Microservices Architecture – Avoiding Single Point of Failure

architectural-patternsArchitecturemicroservices

As far as I know, there are two commonly used patterns when dealing with services communication in a microservices architecture:

  1. Direct-calling other services. For example: Service A handles some data, then it needs to tell Service B to do something with that data. A knows B's endpoint URL and calls it directly.
  2. Using a bus (commonly a Message Queue) to dispatch messages which will be picked up by the single microservices. For example: A will send a message on a common queue, B will receive it and will know what to do.

Both have downsides:

  • Direct-calling other services leads to tight coupling services to other services. If you change service B, you'll likely need to adapt and re-deploy also all other services that interact with B.
  • Using a bus is cool because you don't need to know which service will be able to handle the request, but if the MQ fails for whatever reason it will become the single point of failure of the entire system.
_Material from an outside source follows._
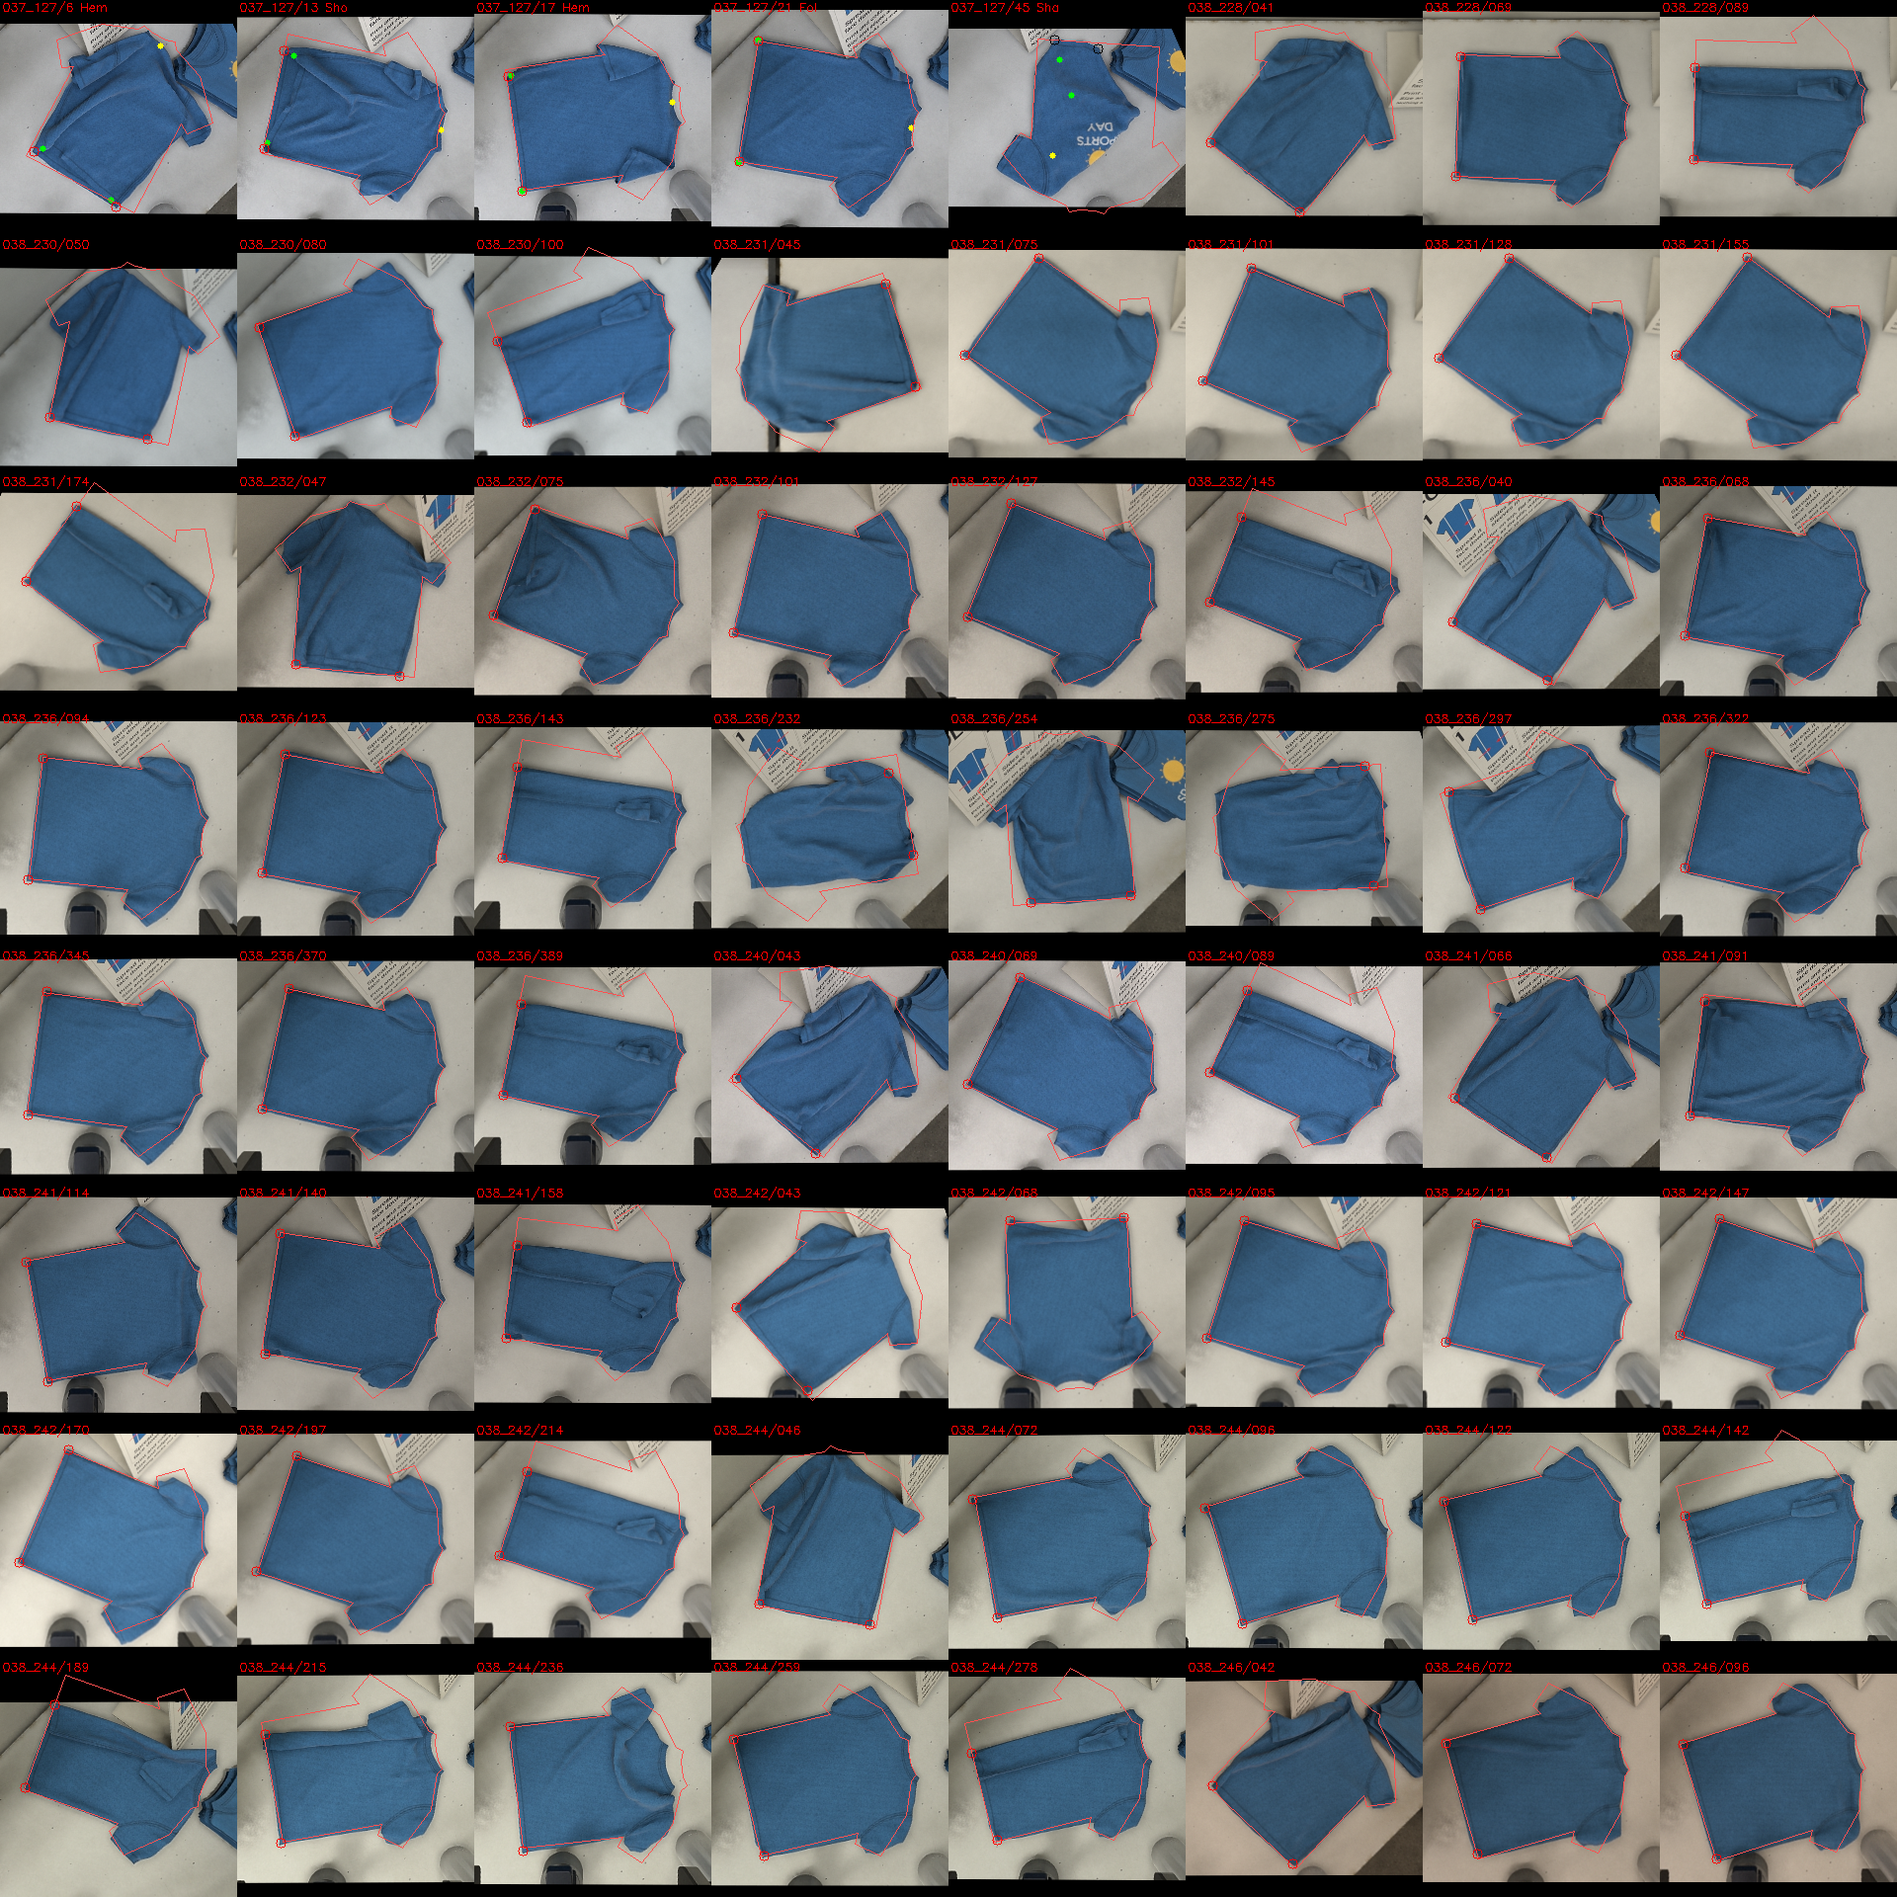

So, what is the preferred way of managing service communications?

Do we have alternatives which can reduce failures and avoid tight-coupling between microservices?

Best Answer

As you rightly say, having a component dedicated to pass around messages is definitely better than having every service responsible for knowing how exactly to reach all collaborating services. Therefore, message queues, communication buses etc. are a good idea.

And if they become a single point of failure? Well, you do what you always do for robustness and scaling: you deploy multiple instances of the message queue. If your environment can't keep any of them up, chances are you're not going to get any useful work done anyway. Problem solved.